The Right Surroundings
Set up your workspace in the way that suits you best so you can get your work done effectively and efficiently. Only you know whether you prefer to work with music on in the background or if you like to be surrounded by bright colors. Maybe you need a break every few hours to walk outside.
“Environment helps,” Baumeister said. “If you’re a manager of a company, any way you can design the environment to help people get their work done better is to be treasured. It will help people conserve their resources to do the more demanding parts of the job for which there are no shortcuts.”
Plan to Plan
Whether it’s figuring out what to do during each hour of the day, brainstorming how to best complete a project, or jotting appointments down in a calendar, planning and recording is a great tool to improve efficiency and to help you get things done, Baumeister said.
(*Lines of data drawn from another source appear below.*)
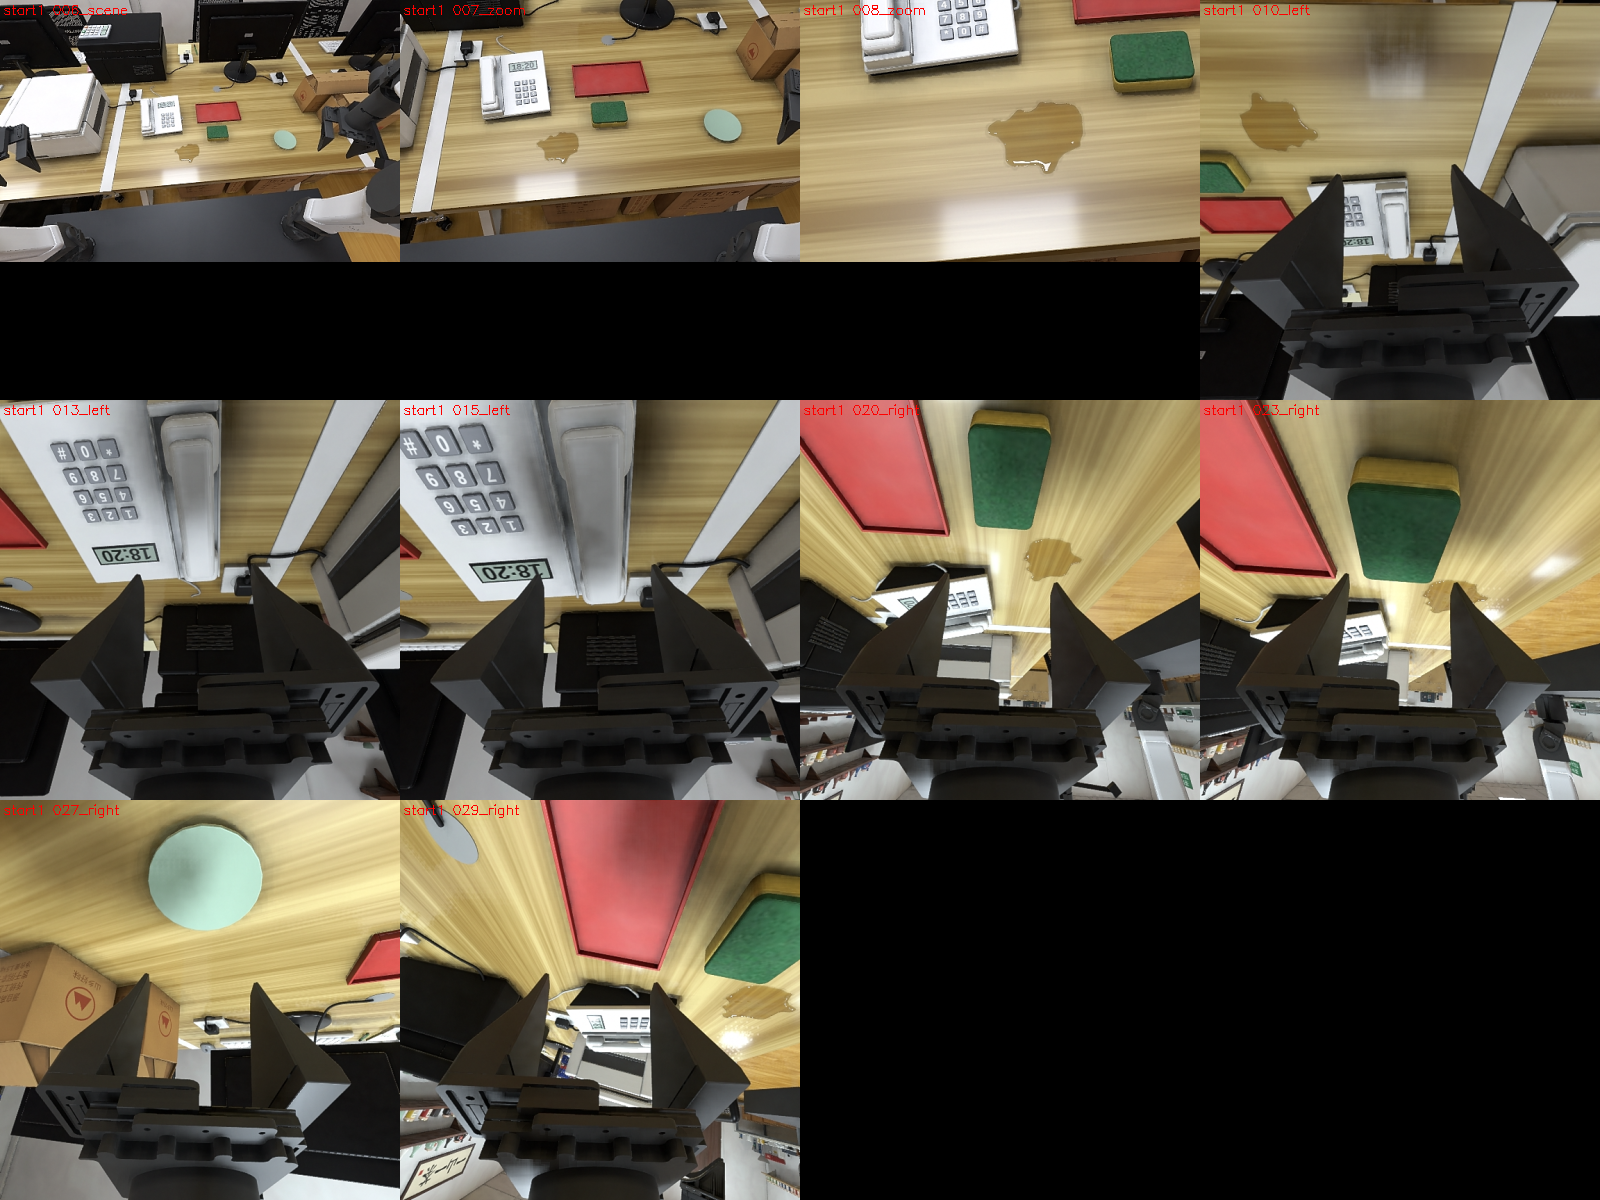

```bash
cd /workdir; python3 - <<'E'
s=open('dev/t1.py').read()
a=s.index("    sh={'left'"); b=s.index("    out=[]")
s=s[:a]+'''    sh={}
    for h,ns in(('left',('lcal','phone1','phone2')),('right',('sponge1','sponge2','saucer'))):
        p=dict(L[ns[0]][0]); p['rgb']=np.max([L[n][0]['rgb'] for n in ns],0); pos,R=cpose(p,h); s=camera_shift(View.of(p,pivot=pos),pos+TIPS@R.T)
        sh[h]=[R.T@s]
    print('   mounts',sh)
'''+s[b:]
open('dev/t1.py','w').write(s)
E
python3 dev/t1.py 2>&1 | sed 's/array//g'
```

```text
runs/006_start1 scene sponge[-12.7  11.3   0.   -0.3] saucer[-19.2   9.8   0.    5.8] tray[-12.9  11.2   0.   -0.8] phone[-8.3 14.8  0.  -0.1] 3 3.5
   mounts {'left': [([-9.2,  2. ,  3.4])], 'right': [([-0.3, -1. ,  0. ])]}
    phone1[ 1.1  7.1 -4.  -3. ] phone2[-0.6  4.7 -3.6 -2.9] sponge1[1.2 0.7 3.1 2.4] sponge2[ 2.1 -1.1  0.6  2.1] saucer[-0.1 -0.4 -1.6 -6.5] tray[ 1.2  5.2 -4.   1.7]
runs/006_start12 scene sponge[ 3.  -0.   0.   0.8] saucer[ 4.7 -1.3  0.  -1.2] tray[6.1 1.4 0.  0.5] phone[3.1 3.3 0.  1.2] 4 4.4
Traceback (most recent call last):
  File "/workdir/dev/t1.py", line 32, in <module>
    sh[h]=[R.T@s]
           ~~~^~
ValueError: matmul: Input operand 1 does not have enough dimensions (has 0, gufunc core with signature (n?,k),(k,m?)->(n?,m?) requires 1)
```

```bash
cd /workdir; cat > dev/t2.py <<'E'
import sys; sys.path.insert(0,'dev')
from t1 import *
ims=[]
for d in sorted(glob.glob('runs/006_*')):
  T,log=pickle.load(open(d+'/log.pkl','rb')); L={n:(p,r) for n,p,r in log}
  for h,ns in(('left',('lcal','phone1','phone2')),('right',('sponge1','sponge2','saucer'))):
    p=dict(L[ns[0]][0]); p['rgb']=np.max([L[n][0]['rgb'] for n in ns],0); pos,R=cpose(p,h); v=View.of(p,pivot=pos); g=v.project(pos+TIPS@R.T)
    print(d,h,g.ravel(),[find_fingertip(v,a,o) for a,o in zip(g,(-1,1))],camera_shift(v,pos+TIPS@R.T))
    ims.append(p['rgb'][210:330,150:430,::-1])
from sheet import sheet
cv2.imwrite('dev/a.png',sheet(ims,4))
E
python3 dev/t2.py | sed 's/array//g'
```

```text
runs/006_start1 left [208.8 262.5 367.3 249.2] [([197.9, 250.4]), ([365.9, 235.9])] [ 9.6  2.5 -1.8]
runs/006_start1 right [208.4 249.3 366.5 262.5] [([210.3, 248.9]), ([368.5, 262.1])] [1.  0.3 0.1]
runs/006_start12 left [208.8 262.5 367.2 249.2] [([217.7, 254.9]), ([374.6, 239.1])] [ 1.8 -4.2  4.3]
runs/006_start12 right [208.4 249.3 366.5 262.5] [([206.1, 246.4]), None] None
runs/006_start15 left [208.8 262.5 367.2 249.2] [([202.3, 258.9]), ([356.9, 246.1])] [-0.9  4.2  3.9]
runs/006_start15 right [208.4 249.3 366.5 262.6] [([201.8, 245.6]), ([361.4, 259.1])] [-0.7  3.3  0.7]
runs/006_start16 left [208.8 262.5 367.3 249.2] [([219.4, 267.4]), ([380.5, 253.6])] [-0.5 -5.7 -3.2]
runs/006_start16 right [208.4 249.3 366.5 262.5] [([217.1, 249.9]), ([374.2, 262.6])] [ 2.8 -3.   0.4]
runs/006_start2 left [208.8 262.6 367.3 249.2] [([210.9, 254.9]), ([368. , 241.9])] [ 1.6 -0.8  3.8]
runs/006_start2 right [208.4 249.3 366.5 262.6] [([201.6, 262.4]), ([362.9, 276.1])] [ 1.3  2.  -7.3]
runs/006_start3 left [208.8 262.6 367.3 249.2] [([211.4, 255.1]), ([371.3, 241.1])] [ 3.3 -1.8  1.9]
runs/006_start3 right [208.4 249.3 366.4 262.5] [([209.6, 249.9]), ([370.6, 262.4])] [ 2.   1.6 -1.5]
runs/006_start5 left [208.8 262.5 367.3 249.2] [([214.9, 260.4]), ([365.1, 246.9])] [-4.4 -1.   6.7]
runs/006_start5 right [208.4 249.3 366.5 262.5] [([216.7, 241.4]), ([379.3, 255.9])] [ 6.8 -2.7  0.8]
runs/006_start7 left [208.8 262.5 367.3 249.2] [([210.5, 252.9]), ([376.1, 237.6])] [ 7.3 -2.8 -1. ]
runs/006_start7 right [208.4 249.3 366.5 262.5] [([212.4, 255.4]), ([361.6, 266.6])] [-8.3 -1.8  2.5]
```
He also stressed the importance of contingency plans. “You need quite specific components to this type of plan: ‘If this happens, I’ll do this and if this goes wrong this is how I’ll react.’ Having thought those things out in advance improves your ability to get things done in the moment. You’ve thought those things out step-by-step you don’t have to make decisions as things move along, which depletes your willpower.
Look at the Long Term
For optimal self-control, think of what resisting momentary temptation gets you in the long term. In other words, remember why you want to exercise willpower in this particular instance.
Take smoking, for an example. It’s always easy to say: “just one more” because the chances are small one cigarette won’t damage your health and because you’d get pleasure from it, Baumeister said.
“But if you keep making the decision to have one more it will damage your health,” he added.
“The task of willpower is to take the long-term perspective and say ‘I have to act as if this decision now is the one I will always have to make and to use this single instance to exemplify what you need to do for the future.’
“It’s a bit irrational but it does work in the short term,” he said.
In the modern world, where it can feel like we face more temptations than ever before, developing a stronger self-control muscle can feel daunting and overwhelming, Baumeister acknowledged. But he’s heartened by discovering willpower can be improved, and by uncovering ways that can be done, he said.
However we define happiness-a close- knit family, a satisfying career, financial security-we won't reach it without mastering self-control, he’s said.
Jean Thilmany is a science and technology writer in Saint Paul, Minn.